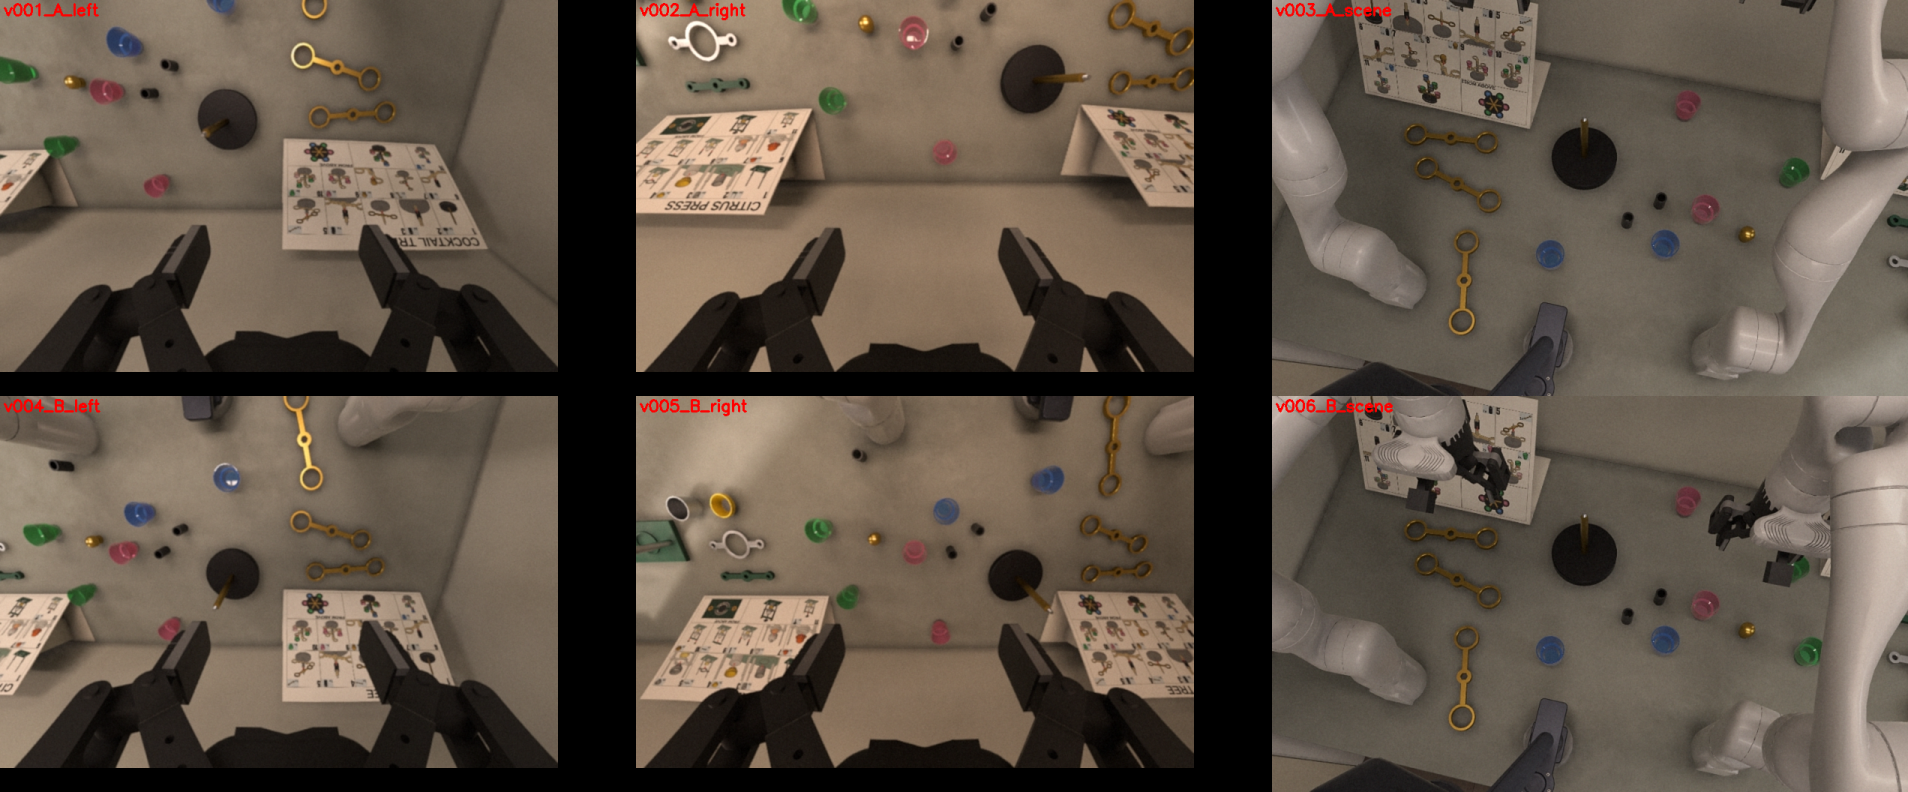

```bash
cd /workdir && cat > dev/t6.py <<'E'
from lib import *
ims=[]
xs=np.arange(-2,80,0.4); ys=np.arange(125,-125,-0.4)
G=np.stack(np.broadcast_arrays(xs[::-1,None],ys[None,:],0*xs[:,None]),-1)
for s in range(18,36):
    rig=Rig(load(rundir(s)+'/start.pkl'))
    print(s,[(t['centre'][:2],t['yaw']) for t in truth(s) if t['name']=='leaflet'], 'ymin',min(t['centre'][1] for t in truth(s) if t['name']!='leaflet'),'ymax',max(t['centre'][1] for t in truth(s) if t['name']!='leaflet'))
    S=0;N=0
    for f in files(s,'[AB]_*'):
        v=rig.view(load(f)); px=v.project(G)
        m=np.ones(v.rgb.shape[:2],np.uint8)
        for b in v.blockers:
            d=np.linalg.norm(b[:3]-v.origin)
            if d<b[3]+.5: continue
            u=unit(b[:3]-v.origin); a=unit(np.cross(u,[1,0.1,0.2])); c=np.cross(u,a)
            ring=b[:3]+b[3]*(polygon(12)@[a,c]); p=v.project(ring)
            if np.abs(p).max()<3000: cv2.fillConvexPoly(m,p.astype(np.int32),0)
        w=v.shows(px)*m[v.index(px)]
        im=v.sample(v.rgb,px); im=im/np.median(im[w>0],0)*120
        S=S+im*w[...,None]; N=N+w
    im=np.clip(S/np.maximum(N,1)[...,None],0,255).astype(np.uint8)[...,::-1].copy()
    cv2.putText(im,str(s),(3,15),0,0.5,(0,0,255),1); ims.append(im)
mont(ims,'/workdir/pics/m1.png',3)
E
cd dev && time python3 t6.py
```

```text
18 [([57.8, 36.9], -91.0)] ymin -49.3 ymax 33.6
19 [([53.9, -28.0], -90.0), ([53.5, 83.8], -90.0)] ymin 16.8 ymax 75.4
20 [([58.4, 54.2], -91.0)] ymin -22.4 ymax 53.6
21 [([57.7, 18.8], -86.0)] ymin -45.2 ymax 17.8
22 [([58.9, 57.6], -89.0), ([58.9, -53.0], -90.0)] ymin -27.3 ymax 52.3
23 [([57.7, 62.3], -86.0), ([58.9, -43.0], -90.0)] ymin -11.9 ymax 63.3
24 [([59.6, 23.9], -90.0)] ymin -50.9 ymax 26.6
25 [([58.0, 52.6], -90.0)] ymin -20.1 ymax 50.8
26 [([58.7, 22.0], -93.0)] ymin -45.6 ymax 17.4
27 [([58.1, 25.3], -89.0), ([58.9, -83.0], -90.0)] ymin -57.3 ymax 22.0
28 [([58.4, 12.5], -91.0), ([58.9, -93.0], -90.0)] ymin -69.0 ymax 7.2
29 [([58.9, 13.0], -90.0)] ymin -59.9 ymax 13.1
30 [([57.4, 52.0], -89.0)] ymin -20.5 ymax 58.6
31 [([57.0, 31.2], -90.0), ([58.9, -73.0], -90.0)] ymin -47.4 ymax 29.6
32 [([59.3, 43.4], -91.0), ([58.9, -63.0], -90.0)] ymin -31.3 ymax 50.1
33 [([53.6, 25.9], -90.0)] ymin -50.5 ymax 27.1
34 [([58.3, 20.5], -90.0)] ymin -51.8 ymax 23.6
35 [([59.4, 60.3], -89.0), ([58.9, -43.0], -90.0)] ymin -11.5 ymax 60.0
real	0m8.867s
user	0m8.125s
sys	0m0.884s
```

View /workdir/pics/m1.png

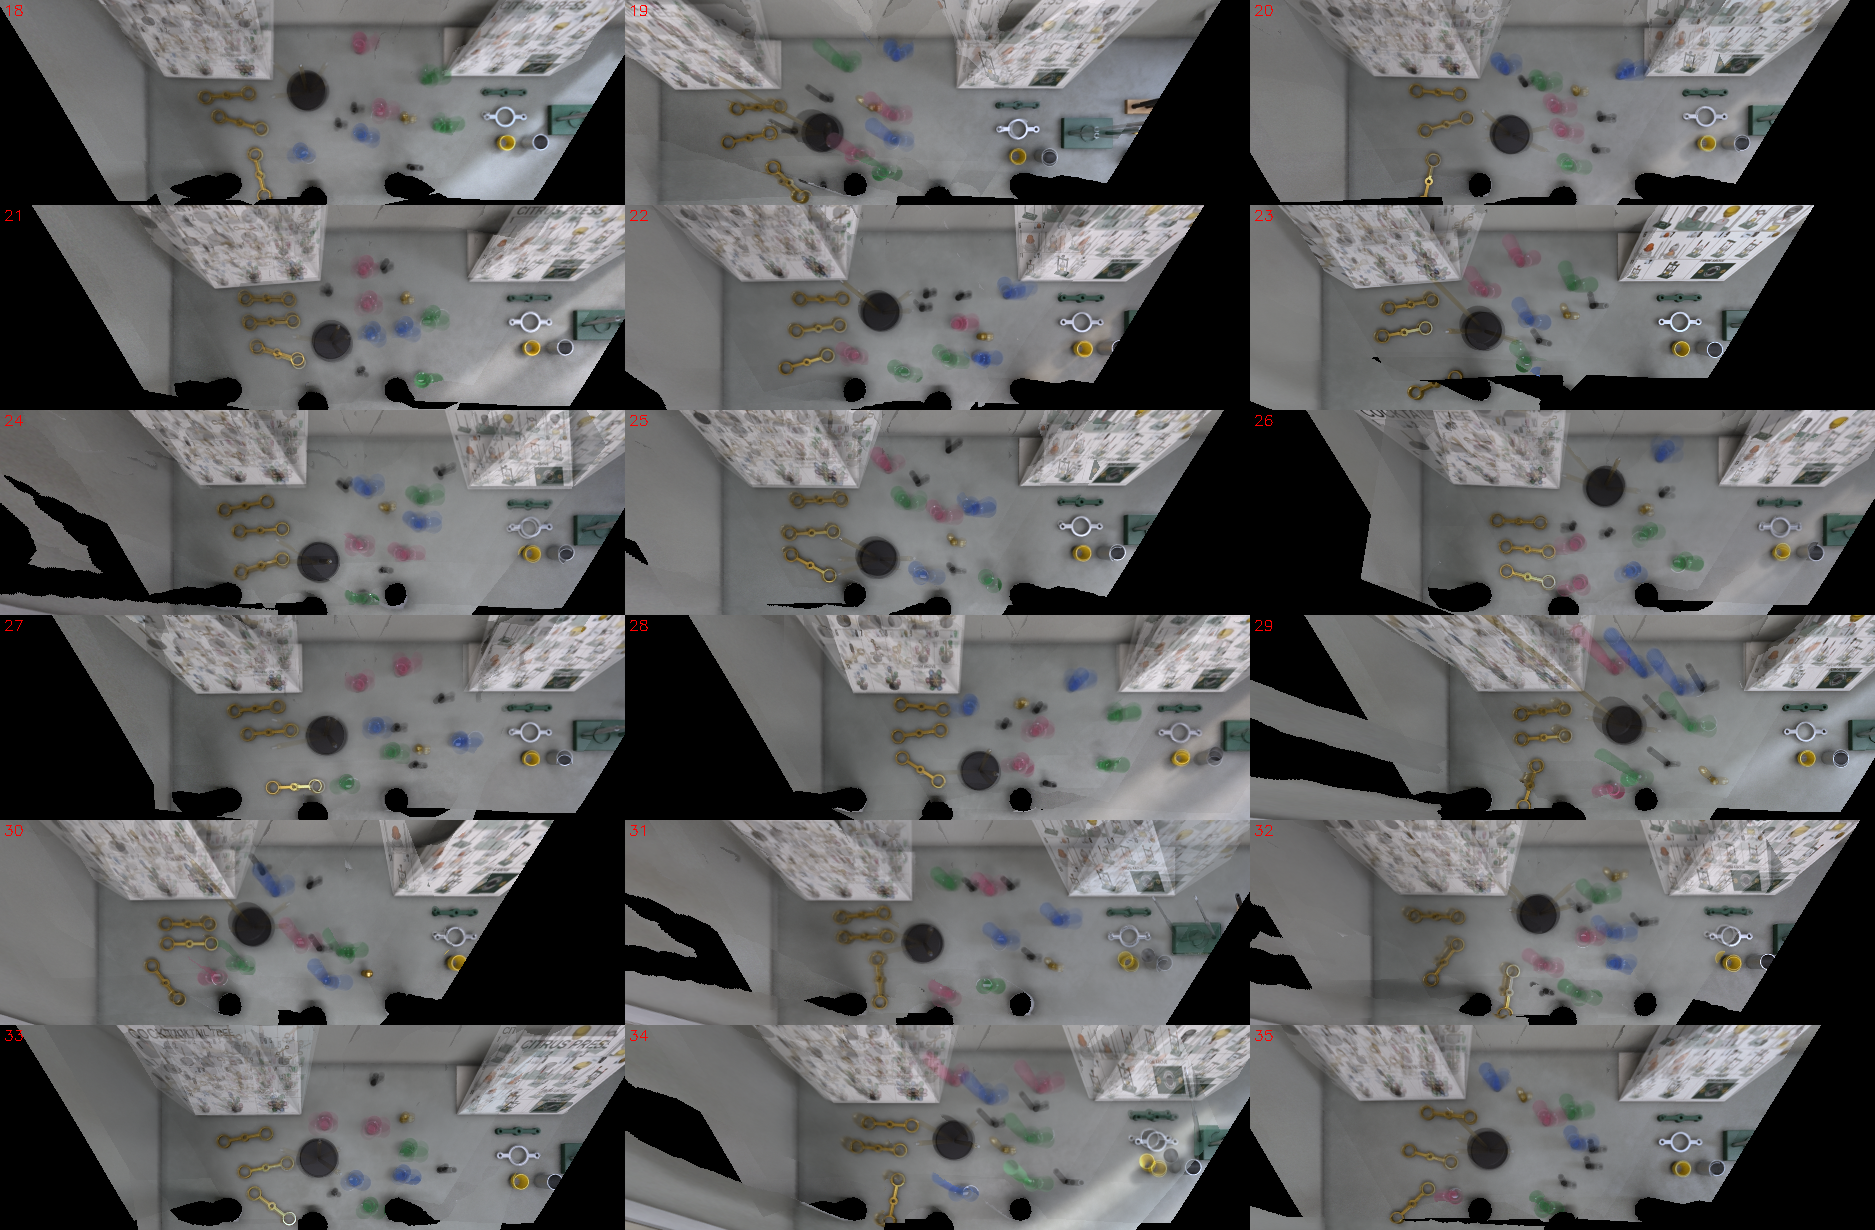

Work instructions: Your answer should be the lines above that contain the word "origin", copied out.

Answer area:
            d=np.linalg.norm(b[:3]-v.origin)
            u=unit(b[:3]-v.origin); a=unit(np.cross(u,[1,0.1,0.2])); c=np.cross(u,a)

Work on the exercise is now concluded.